Sunday, June 16, 2019

Listening And Silence in Prayer


In a bulletin for priests, a retired priest writes about his experience with prayer in the pastoral life of a parish. One of the families in the parish community prayed for the promotion of their father and husband, an army officer. Everybody united in their efforts to secure a promotion. Unfortunately, the next year the husband failed to advance, disappointment was great, and the attendance at church stopped.
 
One young mother was depressed because of the illness of their young son. It was not a serious problem but she prayed the rosary and became a member of the Legion of Mary. She did not find the praying easy and was hoping it would help her son. However, after many months and no results she gave up her prayers. Surprisingly many people who are disappointed in their prayers of petition abandon  their faith life. 

When everything goes along smoothly believing is easy. However, difficult things happen and life has its 'shocks', "the slings and arrows of outrageous fortune," which for many can help the faith life grow and for others a reason for distancing themselves from God. God is no longer present.

We need to live the life of prayer, communicating with our heavenly Father; faced with difficulty we ask for help. However, God is a God of love and is always giving and it doesn't depend on the words we utter and the way they are said but our disposition in receiving. The belief that God is a personal God is important. Prayer is a conversation with God and  conversation requires speech but it is important to listen. We talk and listen to what God will say to me in this situation. Think about God's Word in the Bible and seek to find and accept God's will. Some say in great pain, they were grateful because they gained strength through prayer to overcome difficulties.
 
Followers of Jesus have confidence and faith that God loves them and is leading them. Faith means confidence in God without giving up even if we are in difficult straits and unable to understand.

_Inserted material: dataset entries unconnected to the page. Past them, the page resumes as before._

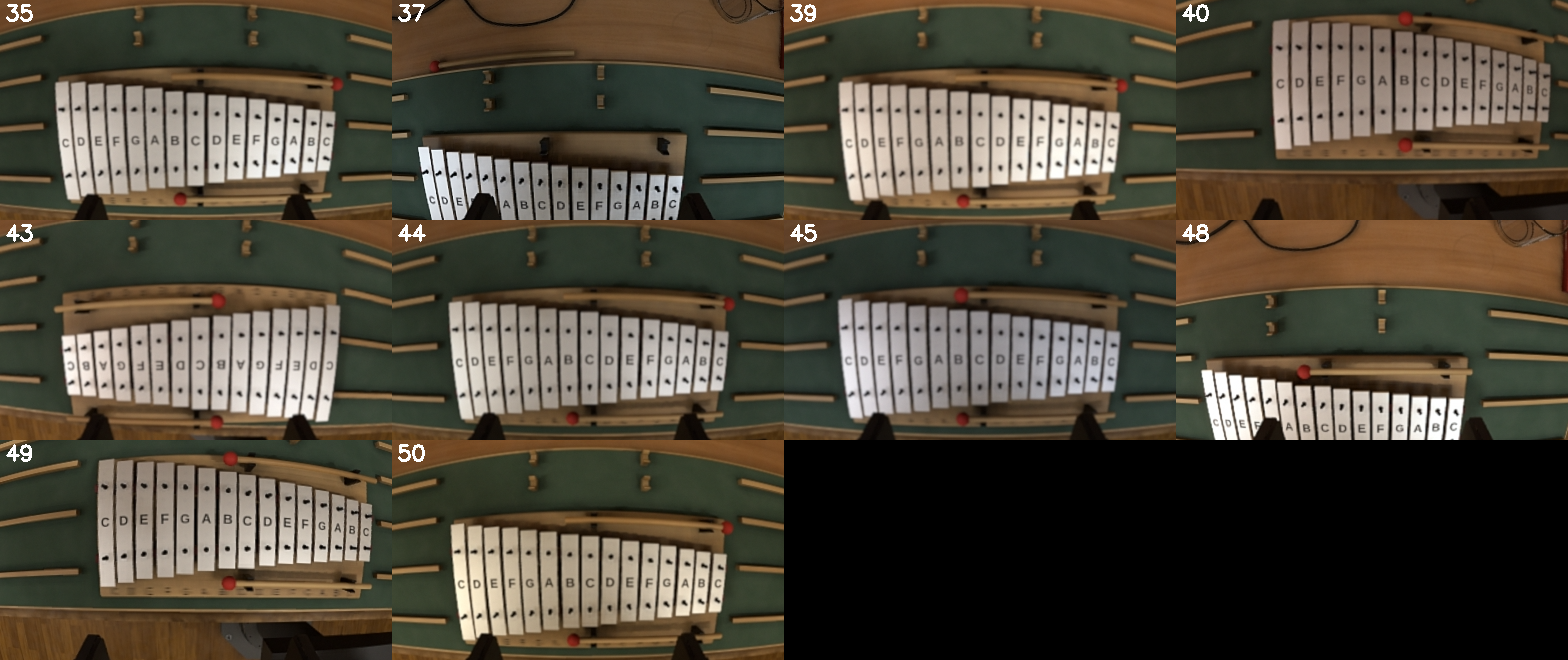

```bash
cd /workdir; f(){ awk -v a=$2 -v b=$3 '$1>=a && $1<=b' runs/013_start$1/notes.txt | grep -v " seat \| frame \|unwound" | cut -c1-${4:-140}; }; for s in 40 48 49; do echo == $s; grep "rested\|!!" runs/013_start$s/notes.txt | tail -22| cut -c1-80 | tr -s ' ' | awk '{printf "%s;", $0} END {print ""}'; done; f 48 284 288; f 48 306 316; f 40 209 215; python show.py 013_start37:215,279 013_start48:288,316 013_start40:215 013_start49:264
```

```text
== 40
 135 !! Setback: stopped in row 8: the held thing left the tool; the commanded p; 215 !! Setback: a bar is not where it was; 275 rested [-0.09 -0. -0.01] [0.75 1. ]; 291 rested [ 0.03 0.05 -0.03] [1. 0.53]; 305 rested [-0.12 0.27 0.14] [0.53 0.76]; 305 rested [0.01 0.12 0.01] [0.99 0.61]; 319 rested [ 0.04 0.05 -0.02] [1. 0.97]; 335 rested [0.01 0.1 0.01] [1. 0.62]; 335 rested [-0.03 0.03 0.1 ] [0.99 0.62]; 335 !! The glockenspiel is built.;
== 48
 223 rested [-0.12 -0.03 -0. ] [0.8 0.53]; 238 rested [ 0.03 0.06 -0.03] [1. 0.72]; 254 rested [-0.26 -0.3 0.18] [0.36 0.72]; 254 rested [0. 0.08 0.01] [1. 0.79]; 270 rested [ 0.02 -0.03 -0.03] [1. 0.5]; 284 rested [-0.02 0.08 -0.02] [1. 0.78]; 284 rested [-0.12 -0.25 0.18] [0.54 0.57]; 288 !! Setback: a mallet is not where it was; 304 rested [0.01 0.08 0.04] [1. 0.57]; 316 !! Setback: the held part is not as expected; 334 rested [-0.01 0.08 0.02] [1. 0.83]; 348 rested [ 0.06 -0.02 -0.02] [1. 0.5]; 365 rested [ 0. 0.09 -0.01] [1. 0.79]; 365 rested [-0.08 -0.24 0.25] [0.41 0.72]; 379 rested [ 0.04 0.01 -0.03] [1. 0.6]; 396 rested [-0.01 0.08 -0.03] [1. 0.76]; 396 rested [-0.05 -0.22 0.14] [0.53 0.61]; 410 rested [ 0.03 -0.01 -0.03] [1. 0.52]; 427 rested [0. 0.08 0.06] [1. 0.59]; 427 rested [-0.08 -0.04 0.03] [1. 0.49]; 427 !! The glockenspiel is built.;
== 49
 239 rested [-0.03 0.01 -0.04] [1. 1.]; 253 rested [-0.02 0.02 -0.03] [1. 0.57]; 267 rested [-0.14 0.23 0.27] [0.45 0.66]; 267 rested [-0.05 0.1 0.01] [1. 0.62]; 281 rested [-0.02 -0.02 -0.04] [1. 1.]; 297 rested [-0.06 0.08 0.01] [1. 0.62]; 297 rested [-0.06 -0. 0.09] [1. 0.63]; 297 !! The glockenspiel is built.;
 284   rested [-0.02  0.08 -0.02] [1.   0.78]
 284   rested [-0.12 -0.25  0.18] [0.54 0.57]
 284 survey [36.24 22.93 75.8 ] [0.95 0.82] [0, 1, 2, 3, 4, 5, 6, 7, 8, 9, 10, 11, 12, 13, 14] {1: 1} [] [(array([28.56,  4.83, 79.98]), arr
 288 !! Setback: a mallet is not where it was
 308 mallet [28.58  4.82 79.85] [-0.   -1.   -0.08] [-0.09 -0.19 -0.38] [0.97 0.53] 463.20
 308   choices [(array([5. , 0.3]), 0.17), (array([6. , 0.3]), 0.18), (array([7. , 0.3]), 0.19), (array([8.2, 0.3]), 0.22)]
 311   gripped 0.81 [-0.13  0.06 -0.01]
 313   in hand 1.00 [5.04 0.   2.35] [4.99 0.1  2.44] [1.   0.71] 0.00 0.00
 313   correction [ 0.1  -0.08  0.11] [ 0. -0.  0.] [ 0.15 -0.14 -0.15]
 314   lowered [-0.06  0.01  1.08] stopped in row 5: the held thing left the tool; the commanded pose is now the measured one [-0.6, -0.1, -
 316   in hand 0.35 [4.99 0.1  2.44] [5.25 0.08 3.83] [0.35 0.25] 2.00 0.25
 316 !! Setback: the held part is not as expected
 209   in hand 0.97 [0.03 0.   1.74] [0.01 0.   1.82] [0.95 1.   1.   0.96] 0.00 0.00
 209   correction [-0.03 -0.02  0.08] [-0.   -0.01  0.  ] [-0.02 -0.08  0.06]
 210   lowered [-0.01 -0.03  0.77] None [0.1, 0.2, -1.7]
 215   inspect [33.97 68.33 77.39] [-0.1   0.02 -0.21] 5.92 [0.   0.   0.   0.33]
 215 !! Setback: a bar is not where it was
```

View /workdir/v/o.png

"My thoughts are not like your thoughts, and my ways are not like your ways" (Isaiah 55.8). God loves. We are often trying to live according to the material and worldly values with which we daily encounter and forget the direction that God has for us. God wants us to enjoy life to the full. We often misunderstand what this means. We don't try to change God's will but to change our wills so that we can receive all that he wants to give. Prayer is mostly to change ourselves so we can receive.

When there is no interest in the spiritual values that Jesus teaches, and stay only in the asking mode for blessings— 'give me' religion— and not concerned with giving there is no difference from the faith in shamanism and superstition. A child, in the beginning, knows only to ask from parents, gradually the child grows and learns the love and the spirit of the parents and becomes mature. Our faith must also develop and mature.